Single by Joey + Rory

from the album The Life of a Song
- Released: July 27, 2009
- Genre: Country
- Length: 3:42
- Label: Sugar Hill/Vanguard
- Songwriter(s): Rory Lee Feek Joey Martin Feek Jamie Teachenor
- Producer(s): Carl Jackson

Joey + Rory singles chronology
| "Play the Song" (2009) | "To Say Goodbye" (2009) | "This Song's for You" (2010) |

= To Say Goodbye =

"To Say Goodbye" is a song written and recorded by American country duo Joey + Rory. It was released in July 2009 as the third single from their debut album, The Life of a Song. Both members of Joey + Rory wrote the song along with Jamie Teachenor.

==Content==
"To Say Goodbye" is a piano ballad. In the first verse, the song describes a woman whose husband was killed in 9/11, and in the second an old man whose wife has Alzheimer's and cannot remember who he is. The chorus finds both realizing they didn't get the chance "to say goodbye."

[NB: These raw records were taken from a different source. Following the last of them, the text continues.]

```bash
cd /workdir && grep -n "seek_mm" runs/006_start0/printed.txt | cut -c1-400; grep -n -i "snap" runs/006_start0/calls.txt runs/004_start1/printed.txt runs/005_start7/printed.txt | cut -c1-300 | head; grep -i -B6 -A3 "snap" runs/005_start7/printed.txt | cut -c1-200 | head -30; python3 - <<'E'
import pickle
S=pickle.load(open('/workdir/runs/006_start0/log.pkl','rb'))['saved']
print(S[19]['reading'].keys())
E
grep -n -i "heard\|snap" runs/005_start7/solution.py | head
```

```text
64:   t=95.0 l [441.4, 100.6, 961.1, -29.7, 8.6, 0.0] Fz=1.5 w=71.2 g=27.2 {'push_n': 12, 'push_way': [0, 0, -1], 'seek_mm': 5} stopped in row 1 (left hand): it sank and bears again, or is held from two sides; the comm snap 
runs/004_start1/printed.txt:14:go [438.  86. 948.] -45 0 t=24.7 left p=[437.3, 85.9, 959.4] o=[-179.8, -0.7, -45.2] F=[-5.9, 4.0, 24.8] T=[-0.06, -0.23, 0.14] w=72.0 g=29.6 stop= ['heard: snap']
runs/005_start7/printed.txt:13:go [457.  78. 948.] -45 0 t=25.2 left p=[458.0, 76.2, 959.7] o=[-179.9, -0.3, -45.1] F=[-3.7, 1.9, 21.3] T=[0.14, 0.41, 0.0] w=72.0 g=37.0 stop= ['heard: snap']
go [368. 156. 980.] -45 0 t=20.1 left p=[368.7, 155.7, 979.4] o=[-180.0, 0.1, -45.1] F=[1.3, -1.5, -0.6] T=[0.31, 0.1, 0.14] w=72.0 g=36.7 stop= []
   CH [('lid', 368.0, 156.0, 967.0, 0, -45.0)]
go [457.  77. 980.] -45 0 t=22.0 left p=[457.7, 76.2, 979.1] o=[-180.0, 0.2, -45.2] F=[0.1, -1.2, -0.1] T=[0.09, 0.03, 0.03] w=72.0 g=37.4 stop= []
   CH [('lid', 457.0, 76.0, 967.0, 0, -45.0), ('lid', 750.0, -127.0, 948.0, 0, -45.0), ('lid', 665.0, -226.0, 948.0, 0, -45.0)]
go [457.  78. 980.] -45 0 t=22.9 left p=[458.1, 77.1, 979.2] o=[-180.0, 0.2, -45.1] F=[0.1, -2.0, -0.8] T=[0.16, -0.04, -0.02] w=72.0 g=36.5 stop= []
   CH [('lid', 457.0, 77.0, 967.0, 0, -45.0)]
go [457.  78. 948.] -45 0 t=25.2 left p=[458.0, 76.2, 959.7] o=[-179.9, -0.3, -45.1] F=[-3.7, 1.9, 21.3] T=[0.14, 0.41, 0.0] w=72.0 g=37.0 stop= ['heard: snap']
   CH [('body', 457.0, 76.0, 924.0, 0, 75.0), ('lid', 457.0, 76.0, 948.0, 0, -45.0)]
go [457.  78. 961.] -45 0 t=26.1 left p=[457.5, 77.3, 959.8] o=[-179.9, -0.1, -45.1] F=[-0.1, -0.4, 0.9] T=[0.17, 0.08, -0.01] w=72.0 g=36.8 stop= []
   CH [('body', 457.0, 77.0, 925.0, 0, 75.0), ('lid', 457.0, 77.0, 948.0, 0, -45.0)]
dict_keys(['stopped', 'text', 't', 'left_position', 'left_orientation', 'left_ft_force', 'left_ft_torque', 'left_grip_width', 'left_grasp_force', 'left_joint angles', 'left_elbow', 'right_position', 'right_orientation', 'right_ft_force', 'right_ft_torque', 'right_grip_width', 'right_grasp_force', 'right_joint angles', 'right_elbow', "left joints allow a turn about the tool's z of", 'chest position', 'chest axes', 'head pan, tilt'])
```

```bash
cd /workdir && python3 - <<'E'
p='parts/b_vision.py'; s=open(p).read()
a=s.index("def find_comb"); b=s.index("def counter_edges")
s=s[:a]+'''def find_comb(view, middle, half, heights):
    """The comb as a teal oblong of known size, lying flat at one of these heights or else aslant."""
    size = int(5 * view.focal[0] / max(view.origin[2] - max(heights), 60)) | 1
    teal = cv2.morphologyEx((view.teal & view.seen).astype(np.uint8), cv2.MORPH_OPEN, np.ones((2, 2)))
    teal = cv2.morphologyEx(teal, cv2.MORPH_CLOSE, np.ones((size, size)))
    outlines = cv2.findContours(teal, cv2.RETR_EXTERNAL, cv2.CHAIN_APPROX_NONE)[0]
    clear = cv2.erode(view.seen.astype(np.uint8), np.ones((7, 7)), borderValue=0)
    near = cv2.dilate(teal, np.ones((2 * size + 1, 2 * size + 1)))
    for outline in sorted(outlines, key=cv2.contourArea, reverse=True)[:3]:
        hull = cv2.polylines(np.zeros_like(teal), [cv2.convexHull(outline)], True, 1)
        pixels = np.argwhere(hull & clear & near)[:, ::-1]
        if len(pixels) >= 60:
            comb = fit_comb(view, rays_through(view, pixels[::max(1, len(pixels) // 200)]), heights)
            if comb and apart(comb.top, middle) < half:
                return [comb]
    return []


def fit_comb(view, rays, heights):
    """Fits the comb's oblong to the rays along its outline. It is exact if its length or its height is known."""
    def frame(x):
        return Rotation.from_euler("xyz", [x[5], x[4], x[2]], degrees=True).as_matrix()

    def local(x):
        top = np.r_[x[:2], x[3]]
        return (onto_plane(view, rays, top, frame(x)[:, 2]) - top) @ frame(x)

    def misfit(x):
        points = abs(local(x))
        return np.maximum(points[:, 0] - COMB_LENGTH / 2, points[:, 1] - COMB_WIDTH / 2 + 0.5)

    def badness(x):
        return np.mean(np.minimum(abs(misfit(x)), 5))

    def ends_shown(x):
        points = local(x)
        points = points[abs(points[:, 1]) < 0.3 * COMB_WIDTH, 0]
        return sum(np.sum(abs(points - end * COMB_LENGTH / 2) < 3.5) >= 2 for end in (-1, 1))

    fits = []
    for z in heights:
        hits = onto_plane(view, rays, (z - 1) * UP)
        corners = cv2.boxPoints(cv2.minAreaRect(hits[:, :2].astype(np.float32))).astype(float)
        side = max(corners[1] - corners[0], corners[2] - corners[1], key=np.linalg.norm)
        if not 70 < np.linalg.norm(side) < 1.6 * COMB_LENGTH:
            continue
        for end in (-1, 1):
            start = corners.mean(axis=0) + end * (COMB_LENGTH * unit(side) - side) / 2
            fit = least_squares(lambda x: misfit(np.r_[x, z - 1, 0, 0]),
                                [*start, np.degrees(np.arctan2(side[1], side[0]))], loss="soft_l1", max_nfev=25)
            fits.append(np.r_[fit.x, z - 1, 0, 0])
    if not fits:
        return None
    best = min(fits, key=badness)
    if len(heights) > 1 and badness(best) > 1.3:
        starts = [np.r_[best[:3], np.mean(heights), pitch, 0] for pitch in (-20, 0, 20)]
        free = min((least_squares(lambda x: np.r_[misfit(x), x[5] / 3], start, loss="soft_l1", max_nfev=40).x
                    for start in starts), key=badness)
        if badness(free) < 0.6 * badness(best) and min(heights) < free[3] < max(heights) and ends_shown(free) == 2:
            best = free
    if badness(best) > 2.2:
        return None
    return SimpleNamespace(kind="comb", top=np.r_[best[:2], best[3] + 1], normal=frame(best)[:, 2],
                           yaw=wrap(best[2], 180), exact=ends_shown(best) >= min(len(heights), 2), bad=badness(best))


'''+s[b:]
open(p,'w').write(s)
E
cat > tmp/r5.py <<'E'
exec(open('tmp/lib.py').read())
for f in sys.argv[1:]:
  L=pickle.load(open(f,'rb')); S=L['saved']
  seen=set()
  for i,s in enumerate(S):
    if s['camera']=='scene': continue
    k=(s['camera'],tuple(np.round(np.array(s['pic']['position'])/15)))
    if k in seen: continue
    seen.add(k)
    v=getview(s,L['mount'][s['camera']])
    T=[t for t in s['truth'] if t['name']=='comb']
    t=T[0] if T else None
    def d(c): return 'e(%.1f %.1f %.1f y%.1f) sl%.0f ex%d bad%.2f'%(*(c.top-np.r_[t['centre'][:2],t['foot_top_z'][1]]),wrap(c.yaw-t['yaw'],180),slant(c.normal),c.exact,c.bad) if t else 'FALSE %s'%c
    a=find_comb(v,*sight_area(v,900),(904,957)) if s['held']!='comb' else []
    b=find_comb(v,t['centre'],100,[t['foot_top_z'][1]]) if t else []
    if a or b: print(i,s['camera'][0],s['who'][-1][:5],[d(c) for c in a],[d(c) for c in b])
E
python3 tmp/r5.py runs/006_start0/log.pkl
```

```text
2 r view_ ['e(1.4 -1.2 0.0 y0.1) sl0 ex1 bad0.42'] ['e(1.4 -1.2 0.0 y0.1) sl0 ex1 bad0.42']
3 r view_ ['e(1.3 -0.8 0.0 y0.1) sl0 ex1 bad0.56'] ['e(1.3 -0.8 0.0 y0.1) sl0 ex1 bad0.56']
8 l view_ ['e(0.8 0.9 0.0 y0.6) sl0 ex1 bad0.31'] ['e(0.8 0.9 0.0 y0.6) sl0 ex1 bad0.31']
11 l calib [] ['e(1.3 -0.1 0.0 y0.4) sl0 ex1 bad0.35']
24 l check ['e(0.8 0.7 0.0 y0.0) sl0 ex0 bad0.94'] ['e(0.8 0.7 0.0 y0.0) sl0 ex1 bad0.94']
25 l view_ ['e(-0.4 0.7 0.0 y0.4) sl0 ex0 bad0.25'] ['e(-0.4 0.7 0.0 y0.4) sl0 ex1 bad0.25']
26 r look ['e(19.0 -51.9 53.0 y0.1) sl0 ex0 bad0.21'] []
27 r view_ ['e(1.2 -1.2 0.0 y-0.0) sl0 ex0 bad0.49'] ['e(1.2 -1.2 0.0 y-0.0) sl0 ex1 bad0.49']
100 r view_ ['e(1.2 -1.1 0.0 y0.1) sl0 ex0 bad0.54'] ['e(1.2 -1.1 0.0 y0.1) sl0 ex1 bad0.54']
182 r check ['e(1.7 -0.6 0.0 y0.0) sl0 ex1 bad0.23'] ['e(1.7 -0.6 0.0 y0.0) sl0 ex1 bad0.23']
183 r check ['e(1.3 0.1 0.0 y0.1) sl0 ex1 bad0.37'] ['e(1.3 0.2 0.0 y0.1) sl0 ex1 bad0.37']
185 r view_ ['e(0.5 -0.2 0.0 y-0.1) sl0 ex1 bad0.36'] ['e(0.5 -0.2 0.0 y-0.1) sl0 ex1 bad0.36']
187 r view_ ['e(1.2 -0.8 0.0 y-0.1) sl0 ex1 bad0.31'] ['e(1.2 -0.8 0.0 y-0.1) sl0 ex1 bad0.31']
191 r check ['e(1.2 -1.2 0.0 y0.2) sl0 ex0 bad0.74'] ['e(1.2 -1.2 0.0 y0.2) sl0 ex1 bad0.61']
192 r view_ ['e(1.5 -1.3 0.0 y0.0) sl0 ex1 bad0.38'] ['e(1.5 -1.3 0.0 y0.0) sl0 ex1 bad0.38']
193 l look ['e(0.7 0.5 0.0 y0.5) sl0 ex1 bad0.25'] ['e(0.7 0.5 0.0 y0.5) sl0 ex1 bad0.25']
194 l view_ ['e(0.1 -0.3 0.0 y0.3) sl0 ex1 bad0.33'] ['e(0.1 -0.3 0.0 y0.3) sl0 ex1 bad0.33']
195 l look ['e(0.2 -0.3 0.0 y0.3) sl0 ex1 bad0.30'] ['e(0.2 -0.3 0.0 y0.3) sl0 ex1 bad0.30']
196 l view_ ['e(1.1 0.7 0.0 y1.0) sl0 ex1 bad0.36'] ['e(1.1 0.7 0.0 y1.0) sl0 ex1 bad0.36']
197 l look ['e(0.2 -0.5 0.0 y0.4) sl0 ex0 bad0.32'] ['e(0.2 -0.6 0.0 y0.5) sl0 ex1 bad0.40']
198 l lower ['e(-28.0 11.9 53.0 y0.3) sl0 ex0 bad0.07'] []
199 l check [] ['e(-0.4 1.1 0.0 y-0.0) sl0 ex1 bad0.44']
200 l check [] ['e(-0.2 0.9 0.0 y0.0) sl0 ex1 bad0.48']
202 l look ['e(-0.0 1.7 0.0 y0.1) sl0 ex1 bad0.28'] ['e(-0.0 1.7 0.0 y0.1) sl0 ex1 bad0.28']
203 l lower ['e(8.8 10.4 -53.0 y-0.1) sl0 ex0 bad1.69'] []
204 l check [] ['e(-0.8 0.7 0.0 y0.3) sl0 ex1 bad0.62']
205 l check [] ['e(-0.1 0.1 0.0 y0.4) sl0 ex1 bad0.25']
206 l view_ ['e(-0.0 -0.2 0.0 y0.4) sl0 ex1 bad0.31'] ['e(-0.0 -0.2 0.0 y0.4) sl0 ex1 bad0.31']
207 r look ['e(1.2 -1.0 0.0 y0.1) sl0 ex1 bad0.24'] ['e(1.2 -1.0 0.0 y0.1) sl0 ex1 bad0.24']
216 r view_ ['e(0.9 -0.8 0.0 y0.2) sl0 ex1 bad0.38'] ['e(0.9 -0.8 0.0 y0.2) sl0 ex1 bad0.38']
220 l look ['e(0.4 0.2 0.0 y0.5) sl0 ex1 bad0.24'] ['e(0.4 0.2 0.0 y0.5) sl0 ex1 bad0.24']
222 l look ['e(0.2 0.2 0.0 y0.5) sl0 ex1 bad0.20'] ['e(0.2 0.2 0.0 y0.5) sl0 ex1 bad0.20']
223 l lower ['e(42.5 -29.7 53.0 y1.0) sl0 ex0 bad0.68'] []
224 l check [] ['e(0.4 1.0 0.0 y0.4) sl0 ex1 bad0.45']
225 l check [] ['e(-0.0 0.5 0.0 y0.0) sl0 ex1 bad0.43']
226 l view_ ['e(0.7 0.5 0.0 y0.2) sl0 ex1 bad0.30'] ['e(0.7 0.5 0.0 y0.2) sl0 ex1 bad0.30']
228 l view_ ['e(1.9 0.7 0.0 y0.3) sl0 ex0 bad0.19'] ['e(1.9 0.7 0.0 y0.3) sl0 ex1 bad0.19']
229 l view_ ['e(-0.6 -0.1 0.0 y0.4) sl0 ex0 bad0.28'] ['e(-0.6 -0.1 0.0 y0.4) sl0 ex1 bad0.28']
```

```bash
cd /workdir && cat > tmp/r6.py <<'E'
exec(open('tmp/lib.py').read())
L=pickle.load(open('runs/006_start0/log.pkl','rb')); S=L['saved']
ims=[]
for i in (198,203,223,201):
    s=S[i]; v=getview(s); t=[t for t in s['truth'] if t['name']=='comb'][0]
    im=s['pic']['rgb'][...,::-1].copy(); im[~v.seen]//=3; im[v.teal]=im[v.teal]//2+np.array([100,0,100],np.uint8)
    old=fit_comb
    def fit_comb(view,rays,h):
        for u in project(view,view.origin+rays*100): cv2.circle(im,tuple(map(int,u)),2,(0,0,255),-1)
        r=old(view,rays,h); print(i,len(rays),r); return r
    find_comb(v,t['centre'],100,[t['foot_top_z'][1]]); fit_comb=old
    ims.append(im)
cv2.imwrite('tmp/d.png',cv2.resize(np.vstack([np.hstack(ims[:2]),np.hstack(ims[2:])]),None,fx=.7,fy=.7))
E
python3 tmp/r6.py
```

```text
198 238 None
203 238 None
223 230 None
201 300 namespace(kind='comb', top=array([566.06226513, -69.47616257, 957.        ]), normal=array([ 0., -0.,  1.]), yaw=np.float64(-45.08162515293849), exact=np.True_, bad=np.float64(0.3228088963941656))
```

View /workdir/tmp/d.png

'Cause she wants to put her arms around his neck, and look in his eyes so blue
And say "Honey I don't regret a single day I spent with you"
She wants to tell him that she loves him so, and will until the day she dies
It ain't that she can't let him go, she just wants to say goodbye

Joey + Rory dedicated a special website to coincide with the single's release, an online community where people could share their personal stories and potentially say goodbye to the loved ones even after they're gone. Joey Martin uploaded a video of her talking about how she herself didn't get the chance "to say goodbye" to her brother Justin, who died in a car crash in July 1994. Additionally, Joey + Rory's MySpace features an edited version of the song, which includes a spoken intro from Joey describing her emotional connection to the song.

==Reception==
The song received mixed reception from critics. Bobby Peacock of Roughstock reviewed the song positively, comparing Joey's vocals to Patty Loveless', and the song's theme to her 1994 single "How Can I Help You Say Goodbye". He also said, "[I]t still sounds as fresh and laid-back as the rest of the duo's releases[…]Joey + Rory find themselves faced with the challenge of releasing a slow, sad song in the summertime. But it's certainly a challenge worth facing, especially with music this strong." Stephen M. Deusner of Engine 145 gave the song a thumbs down. "National tragedies and personal illnesses are certainly legitimate concerns for musicians and artists to address, but this song indulges melodrama with no real focus or point." He also added that the song felt "weirdly truncated, as if there’s a third verse missing".